427. Change of judge, agreement.

When a change is taken from the regular judge of the court, and the parties fail to agree upon a person to be appointed special judge, the regular judge must submit to the parties a list of attorneys as provided by this section, and in the absence of doing so the regular judge can not appoint a person as special judge in the case. Metropolitan Life Ins. Co. v. Stenger, 59 App. 606, 109 N. E. 781.

Objections to the appointment of a special judge must generally be made at the time of the appointment, but a person made a party to the action after such appointment may object to such judge on his first appearance, and if he does not then make his objection his right to do so will be waived. Pottlitzer v. Citizens' Trust Co., 60 App. 45, 108 N. E. 36.

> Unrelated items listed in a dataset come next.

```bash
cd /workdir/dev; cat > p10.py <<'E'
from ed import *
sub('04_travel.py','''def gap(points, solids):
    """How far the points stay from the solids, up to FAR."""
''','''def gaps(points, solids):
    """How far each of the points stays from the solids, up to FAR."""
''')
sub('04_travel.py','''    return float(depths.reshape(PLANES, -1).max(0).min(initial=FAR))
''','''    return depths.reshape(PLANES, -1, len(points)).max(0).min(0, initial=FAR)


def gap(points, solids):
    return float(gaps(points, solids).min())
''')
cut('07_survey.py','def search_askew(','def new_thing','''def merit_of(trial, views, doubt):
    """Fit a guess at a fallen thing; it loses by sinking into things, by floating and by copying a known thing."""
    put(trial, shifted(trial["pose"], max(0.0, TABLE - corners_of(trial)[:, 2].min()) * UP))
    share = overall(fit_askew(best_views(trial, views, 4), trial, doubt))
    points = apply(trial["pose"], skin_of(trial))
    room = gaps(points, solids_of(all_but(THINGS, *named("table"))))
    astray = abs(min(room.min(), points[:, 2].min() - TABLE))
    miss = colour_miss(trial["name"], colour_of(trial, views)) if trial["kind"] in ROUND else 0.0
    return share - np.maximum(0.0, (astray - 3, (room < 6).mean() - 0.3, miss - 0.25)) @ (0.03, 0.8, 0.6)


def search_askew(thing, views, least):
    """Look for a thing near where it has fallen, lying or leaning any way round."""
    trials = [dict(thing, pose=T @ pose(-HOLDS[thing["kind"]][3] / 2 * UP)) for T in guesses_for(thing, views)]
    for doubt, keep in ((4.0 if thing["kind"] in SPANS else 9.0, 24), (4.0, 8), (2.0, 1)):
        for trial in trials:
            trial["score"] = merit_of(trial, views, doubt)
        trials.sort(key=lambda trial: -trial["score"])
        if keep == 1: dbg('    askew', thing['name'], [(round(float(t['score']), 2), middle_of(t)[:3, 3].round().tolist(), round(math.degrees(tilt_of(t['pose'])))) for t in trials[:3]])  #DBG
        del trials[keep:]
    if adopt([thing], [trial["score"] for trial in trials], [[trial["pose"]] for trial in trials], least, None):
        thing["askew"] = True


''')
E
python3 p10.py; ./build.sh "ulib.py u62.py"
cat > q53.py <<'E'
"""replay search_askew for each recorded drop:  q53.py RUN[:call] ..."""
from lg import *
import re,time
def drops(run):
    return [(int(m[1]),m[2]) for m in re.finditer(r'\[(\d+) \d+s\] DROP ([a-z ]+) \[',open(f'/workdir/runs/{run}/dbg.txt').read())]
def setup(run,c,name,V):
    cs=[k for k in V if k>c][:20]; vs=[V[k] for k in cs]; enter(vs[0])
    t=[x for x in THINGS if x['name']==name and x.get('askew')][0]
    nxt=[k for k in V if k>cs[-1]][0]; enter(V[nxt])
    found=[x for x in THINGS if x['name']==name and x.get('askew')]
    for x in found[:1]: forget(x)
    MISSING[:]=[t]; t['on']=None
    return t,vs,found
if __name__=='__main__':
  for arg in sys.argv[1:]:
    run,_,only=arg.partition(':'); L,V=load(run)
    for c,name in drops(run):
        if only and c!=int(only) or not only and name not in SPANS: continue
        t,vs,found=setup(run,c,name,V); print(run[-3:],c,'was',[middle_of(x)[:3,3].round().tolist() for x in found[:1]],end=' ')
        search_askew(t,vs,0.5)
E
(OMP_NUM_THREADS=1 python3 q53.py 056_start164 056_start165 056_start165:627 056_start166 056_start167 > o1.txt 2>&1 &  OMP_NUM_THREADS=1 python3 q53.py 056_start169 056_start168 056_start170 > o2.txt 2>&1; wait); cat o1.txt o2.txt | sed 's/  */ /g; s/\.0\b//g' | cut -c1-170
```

Under this application for change of judge under this section, the parties moving for change of judge should be the first to strike a name from a list of special judges presented. Stilz v. Ketelsen, App. - 127 N. E. 563.

It is the duty of a judge on affidavit for change of judge to nominate disinterested parties from whom judge may be selected. Stilz v. Ketelsen, App.

127 N. E. 563.

This section is a general statute and applies to the superior court of Marion County and such court in other counties, and by implication repeals § 1480. Stilz v. Ketelsen, App., 127 N. E. 563.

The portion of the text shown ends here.